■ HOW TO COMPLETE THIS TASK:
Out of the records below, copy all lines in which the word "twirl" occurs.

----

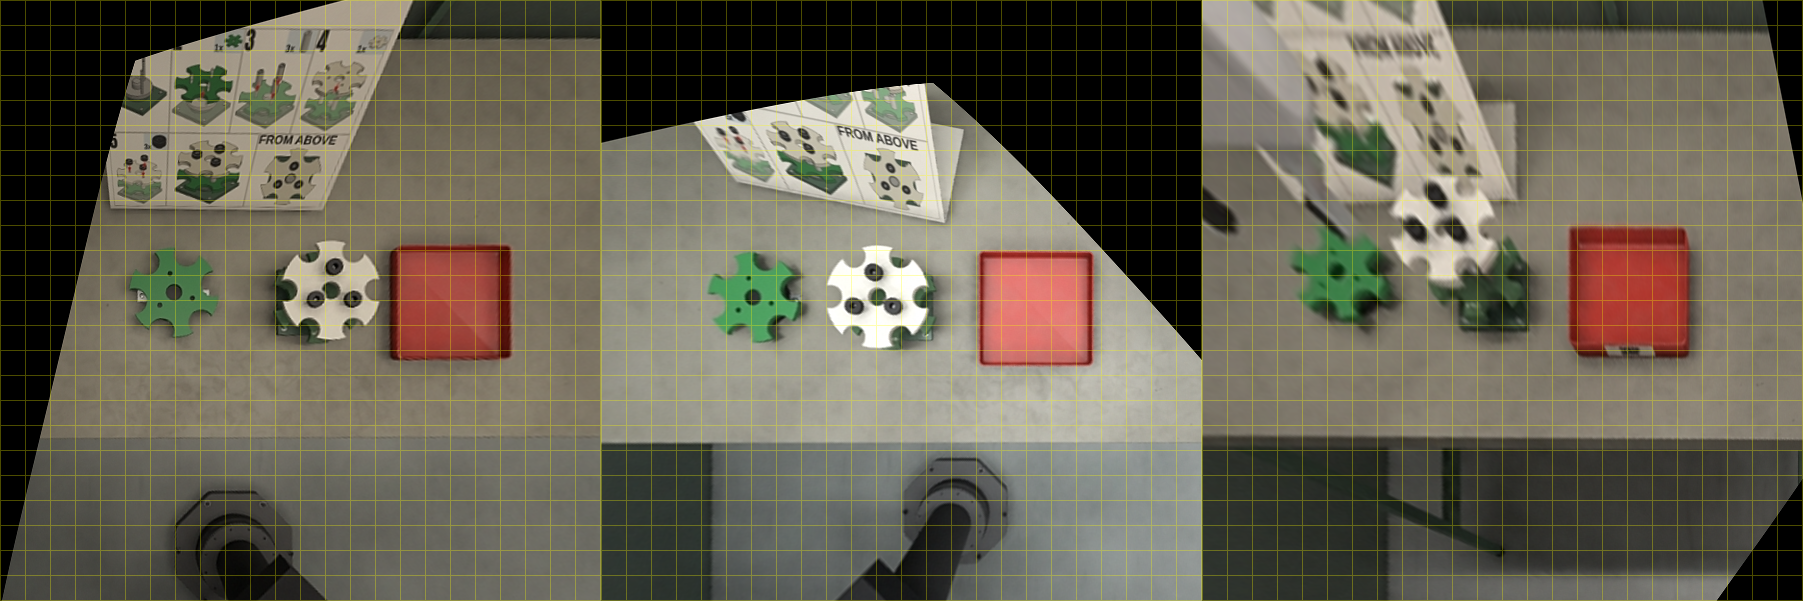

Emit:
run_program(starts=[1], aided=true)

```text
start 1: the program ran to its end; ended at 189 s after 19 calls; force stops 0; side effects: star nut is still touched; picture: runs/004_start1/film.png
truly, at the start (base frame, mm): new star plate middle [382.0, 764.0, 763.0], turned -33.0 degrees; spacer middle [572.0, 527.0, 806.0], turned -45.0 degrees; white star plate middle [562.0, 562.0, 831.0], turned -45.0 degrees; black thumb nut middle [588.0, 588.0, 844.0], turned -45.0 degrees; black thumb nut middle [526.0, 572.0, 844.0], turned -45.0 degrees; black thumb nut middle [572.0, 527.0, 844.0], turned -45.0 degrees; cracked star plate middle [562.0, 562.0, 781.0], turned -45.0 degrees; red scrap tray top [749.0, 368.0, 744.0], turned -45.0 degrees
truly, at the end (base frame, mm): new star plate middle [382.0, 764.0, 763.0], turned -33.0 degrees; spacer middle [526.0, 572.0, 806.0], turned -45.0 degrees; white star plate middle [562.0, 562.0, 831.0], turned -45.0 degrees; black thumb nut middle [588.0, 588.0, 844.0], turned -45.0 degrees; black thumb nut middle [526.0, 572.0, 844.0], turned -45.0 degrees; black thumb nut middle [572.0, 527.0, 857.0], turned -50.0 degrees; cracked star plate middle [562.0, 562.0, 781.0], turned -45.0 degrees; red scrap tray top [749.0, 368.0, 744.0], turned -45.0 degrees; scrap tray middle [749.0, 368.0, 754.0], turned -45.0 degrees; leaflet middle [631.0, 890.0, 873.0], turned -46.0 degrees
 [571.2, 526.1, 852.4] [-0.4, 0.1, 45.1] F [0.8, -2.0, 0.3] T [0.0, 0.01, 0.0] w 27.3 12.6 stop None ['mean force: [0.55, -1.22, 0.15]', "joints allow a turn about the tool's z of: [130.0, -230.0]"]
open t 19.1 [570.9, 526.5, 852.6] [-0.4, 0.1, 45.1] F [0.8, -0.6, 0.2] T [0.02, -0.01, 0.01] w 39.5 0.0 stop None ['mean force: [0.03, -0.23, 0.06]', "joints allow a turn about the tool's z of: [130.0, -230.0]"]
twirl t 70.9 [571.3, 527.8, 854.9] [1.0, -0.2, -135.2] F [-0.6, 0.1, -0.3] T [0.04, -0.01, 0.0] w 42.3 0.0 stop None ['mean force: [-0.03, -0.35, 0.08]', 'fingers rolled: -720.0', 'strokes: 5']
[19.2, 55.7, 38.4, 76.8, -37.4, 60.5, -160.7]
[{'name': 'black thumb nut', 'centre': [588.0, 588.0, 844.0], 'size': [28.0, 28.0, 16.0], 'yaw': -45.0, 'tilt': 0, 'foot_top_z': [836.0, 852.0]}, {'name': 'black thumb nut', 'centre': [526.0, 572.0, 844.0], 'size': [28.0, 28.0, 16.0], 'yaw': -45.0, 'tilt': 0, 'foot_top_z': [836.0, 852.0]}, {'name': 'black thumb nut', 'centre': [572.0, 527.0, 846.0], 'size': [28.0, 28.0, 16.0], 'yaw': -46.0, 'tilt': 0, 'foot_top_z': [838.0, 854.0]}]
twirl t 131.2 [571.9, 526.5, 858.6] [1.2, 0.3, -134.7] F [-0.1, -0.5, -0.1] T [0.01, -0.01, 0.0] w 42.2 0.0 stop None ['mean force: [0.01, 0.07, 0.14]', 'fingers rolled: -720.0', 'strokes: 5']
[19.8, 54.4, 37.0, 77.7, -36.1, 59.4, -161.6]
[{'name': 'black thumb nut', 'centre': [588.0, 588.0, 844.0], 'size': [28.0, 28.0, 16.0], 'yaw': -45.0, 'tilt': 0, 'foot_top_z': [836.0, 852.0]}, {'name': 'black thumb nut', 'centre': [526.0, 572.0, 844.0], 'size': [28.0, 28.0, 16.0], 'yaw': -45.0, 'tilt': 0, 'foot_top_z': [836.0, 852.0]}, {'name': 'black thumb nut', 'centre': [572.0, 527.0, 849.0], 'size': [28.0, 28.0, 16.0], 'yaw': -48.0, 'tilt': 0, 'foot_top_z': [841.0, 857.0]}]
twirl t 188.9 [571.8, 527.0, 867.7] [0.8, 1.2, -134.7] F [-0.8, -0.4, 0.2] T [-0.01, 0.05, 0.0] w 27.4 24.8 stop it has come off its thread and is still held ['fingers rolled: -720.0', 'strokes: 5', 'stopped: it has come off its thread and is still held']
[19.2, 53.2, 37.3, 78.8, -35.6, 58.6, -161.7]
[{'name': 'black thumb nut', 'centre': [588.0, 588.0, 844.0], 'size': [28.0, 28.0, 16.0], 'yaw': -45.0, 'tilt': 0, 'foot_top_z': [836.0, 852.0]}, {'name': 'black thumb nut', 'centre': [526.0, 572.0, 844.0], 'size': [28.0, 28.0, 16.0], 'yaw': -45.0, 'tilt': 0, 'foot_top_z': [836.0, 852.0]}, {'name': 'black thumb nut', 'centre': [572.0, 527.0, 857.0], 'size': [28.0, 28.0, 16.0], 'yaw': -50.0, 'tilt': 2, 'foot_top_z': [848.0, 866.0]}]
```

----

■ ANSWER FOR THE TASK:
twirl t 70.9 [571.3, 527.8, 854.9] [1.0, -0.2, -135.2] F [-0.6, 0.1, -0.3] T [0.04, -0.01, 0.0] w 42.3 0.0 stop None ['mean force: [-0.03, -0.35, 0.08]', 'fingers rolled: -720.0', 'strokes: 5']
twirl t 131.2 [571.9, 526.5, 858.6] [1.2, 0.3, -134.7] F [-0.1, -0.5, -0.1] T [0.01, -0.01, 0.0] w 42.2 0.0 stop None ['mean force: [0.01, 0.07, 0.14]', 'fingers rolled: -720.0', 'strokes: 5']
twirl t 188.9 [571.8, 527.0, 867.7] [0.8, 1.2, -134.7] F [-0.8, -0.4, 0.2] T [-0.01, 0.05, 0.0] w 27.4 24.8 stop it has come off its thread and is still held ['fingers rolled: -720.0', 'strokes: 5', 'stopped: it has come off its thread and is still held']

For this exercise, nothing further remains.